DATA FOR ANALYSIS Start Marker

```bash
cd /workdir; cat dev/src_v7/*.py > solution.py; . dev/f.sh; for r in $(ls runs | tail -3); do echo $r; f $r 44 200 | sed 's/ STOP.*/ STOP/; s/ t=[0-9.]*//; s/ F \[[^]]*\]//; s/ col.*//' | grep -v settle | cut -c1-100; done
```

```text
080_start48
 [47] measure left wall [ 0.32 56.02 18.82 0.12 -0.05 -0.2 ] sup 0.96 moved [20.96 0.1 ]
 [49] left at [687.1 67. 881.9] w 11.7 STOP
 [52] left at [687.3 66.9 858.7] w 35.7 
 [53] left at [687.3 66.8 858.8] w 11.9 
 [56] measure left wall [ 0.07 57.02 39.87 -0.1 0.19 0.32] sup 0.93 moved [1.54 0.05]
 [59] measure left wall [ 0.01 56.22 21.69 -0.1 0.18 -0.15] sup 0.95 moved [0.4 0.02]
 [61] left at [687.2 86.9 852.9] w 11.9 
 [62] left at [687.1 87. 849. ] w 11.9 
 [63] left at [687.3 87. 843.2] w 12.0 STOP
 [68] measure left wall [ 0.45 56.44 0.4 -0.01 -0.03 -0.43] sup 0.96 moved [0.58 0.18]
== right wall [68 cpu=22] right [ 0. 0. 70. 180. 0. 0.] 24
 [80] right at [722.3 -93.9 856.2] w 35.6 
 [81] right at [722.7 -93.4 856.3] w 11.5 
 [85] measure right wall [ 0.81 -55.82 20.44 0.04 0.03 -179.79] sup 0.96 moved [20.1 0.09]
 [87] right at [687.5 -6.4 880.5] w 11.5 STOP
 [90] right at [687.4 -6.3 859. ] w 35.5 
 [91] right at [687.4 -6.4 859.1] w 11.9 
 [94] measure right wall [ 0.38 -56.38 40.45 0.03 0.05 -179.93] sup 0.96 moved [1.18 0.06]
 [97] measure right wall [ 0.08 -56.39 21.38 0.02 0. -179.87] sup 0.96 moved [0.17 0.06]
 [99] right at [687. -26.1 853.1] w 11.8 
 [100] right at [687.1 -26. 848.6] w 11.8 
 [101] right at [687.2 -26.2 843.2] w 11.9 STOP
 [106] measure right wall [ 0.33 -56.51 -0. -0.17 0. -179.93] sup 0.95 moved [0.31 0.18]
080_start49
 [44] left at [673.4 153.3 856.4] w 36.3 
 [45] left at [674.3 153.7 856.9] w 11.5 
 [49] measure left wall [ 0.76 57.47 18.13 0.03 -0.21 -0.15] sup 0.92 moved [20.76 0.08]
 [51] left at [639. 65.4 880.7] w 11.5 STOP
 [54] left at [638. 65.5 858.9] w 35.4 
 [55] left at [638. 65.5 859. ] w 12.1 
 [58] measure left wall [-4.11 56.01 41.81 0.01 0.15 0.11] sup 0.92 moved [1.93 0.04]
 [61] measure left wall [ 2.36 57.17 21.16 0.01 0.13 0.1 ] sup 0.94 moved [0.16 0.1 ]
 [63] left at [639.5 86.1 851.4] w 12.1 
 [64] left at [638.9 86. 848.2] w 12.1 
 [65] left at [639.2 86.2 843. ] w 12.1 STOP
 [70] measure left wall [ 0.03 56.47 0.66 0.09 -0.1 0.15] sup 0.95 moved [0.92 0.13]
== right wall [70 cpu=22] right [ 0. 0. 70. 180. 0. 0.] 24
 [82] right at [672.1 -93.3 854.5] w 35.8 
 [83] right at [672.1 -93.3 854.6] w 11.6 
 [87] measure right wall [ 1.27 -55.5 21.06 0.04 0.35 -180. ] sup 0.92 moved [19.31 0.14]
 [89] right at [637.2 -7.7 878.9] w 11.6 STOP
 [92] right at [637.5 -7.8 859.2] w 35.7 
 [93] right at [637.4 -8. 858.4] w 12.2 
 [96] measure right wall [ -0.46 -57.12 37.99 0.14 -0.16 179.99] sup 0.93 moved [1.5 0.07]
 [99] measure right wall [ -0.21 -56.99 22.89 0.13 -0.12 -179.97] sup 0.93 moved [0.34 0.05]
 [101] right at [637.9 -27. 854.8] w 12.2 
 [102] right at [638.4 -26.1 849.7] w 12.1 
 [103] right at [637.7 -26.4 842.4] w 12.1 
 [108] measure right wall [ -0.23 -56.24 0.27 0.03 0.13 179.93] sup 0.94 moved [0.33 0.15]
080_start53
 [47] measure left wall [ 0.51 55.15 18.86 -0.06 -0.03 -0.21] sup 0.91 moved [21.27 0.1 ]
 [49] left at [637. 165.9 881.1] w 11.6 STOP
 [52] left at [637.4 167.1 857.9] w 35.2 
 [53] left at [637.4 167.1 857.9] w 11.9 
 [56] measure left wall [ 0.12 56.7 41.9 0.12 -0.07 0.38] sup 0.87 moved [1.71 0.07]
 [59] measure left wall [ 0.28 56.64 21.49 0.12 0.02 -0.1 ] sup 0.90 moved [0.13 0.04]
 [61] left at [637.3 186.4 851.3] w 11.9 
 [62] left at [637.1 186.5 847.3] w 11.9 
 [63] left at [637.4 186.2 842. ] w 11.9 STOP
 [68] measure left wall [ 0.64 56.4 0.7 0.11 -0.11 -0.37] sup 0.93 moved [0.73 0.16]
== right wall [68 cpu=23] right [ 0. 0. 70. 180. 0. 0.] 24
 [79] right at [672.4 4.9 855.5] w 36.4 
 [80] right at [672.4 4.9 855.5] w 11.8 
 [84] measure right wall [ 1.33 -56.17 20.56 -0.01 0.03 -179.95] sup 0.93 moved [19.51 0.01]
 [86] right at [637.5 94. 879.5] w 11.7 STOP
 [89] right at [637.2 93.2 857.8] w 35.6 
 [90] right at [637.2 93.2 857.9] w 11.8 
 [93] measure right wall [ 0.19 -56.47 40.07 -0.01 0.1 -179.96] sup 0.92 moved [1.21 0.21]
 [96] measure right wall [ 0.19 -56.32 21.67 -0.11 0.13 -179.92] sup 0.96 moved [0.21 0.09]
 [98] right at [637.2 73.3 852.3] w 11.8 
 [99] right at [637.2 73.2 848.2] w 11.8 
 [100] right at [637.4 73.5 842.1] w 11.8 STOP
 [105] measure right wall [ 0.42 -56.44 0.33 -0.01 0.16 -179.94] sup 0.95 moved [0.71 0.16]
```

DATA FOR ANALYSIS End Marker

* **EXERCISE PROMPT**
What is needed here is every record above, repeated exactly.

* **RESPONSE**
```bash
cd /workdir; cat dev/src_v7/*.py > solution.py; . dev/f.sh; for r in $(ls runs | tail -3); do echo $r; f $r 44 200 | sed 's/ STOP.*/ STOP/; s/ t=[0-9.]*//; s/ F \[[^]]*\]//; s/ col.*//' | grep -v settle | cut -c1-100; done
```

```text
080_start48
 [47] measure left wall [ 0.32 56.02 18.82 0.12 -0.05 -0.2 ] sup 0.96 moved [20.96 0.1 ]
 [49] left at [687.1 67. 881.9] w 11.7 STOP
 [52] left at [687.3 66.9 858.7] w 35.7 
 [53] left at [687.3 66.8 858.8] w 11.9 
 [56] measure left wall [ 0.07 57.02 39.87 -0.1 0.19 0.32] sup 0.93 moved [1.54 0.05]
 [59] measure left wall [ 0.01 56.22 21.69 -0.1 0.18 -0.15] sup 0.95 moved [0.4 0.02]
 [61] left at [687.2 86.9 852.9] w 11.9 
 [62] left at [687.1 87. 849. ] w 11.9 
 [63] left at [687.3 87. 843.2] w 12.0 STOP
 [68] measure left wall [ 0.45 56.44 0.4 -0.01 -0.03 -0.43] sup 0.96 moved [0.58 0.18]
== right wall [68 cpu=22] right [ 0. 0. 70. 180. 0. 0.] 24
 [80] right at [722.3 -93.9 856.2] w 35.6 
 [81] right at [722.7 -93.4 856.3] w 11.5 
 [85] measure right wall [ 0.81 -55.82 20.44 0.04 0.03 -179.79] sup 0.96 moved [20.1 0.09]
 [87] right at [687.5 -6.4 880.5] w 11.5 STOP
 [90] right at [687.4 -6.3 859. ] w 35.5 
 [91] right at [687.4 -6.4 859.1] w 11.9 
 [94] measure right wall [ 0.38 -56.38 40.45 0.03 0.05 -179.93] sup 0.96 moved [1.18 0.06]
 [97] measure right wall [ 0.08 -56.39 21.38 0.02 0. -179.87] sup 0.96 moved [0.17 0.06]
 [99] right at [687. -26.1 853.1] w 11.8 
 [100] right at [687.1 -26. 848.6] w 11.8 
 [101] right at [687.2 -26.2 843.2] w 11.9 STOP
 [106] measure right wall [ 0.33 -56.51 -0. -0.17 0. -179.93] sup 0.95 moved [0.31 0.18]
080_start49
 [44] left at [673.4 153.3 856.4] w 36.3 
 [45] left at [674.3 153.7 856.9] w 11.5 
 [49] measure left wall [ 0.76 57.47 18.13 0.03 -0.21 -0.15] sup 0.92 moved [20.76 0.08]
 [51] left at [639. 65.4 880.7] w 11.5 STOP
 [54] left at [638. 65.5 858.9] w 35.4 
 [55] left at [638. 65.5 859. ] w 12.1 
 [58] measure left wall [-4.11 56.01 41.81 0.01 0.15 0.11] sup 0.92 moved [1.93 0.04]
 [61] measure left wall [ 2.36 57.17 21.16 0.01 0.13 0.1 ] sup 0.94 moved [0.16 0.1 ]
 [63] left at [639.5 86.1 851.4] w 12.1 
 [64] left at [638.9 86. 848.2] w 12.1 
 [65] left at [639.2 86.2 843. ] w 12.1 STOP
 [70] measure left wall [ 0.03 56.47 0.66 0.09 -0.1 0.15] sup 0.95 moved [0.92 0.13]
== right wall [70 cpu=22] right [ 0. 0. 70. 180. 0. 0.] 24
 [82] right at [672.1 -93.3 854.5] w 35.8 
 [83] right at [672.1 -93.3 854.6] w 11.6 
 [87] measure right wall [ 1.27 -55.5 21.06 0.04 0.35 -180. ] sup 0.92 moved [19.31 0.14]
 [89] right at [637.2 -7.7 878.9] w 11.6 STOP
 [92] right at [637.5 -7.8 859.2] w 35.7 
 [93] right at [637.4 -8. 858.4] w 12.2 
 [96] measure right wall [ -0.46 -57.12 37.99 0.14 -0.16 179.99] sup 0.93 moved [1.5 0.07]
 [99] measure right wall [ -0.21 -56.99 22.89 0.13 -0.12 -179.97] sup 0.93 moved [0.34 0.05]
 [101] right at [637.9 -27. 854.8] w 12.2 
 [102] right at [638.4 -26.1 849.7] w 12.1 
 [103] right at [637.7 -26.4 842.4] w 12.1 
 [108] measure right wall [ -0.23 -56.24 0.27 0.03 0.13 179.93] sup 0.94 moved [0.33 0.15]
080_start53
 [47] measure left wall [ 0.51 55.15 18.86 -0.06 -0.03 -0.21] sup 0.91 moved [21.27 0.1 ]
 [49] left at [637. 165.9 881.1] w 11.6 STOP
 [52] left at [637.4 167.1 857.9] w 35.2 
 [53] left at [637.4 167.1 857.9] w 11.9 
 [56] measure left wall [ 0.12 56.7 41.9 0.12 -0.07 0.38] sup 0.87 moved [1.71 0.07]
 [59] measure left wall [ 0.28 56.64 21.49 0.12 0.02 -0.1 ] sup 0.90 moved [0.13 0.04]
 [61] left at [637.3 186.4 851.3] w 11.9 
 [62] left at [637.1 186.5 847.3] w 11.9 
 [63] left at [637.4 186.2 842. ] w 11.9 STOP
 [68] measure left wall [ 0.64 56.4 0.7 0.11 -0.11 -0.37] sup 0.93 moved [0.73 0.16]
== right wall [68 cpu=23] right [ 0. 0. 70. 180. 0. 0.] 24
 [79] right at [672.4 4.9 855.5] w 36.4 
 [80] right at [672.4 4.9 855.5] w 11.8 
 [84] measure right wall [ 1.33 -56.17 20.56 -0.01 0.03 -179.95] sup 0.93 moved [19.51 0.01]
 [86] right at [637.5 94. 879.5] w 11.7 STOP
 [89] right at [637.2 93.2 857.8] w 35.6 
 [90] right at [637.2 93.2 857.9] w 11.8 
 [93] measure right wall [ 0.19 -56.47 40.07 -0.01 0.1 -179.96] sup 0.92 moved [1.21 0.21]
 [96] measure right wall [ 0.19 -56.32 21.67 -0.11 0.13 -179.92] sup 0.96 moved [0.21 0.09]
 [98] right at [637.2 73.3 852.3] w 11.8 
 [99] right at [637.2 73.2 848.2] w 11.8 
 [100] right at [637.4 73.5 842.1] w 11.8 STOP
 [105] measure right wall [ 0.42 -56.44 0.33 -0.01 0.16 -179.94] sup 0.95 moved [0.71 0.16]
```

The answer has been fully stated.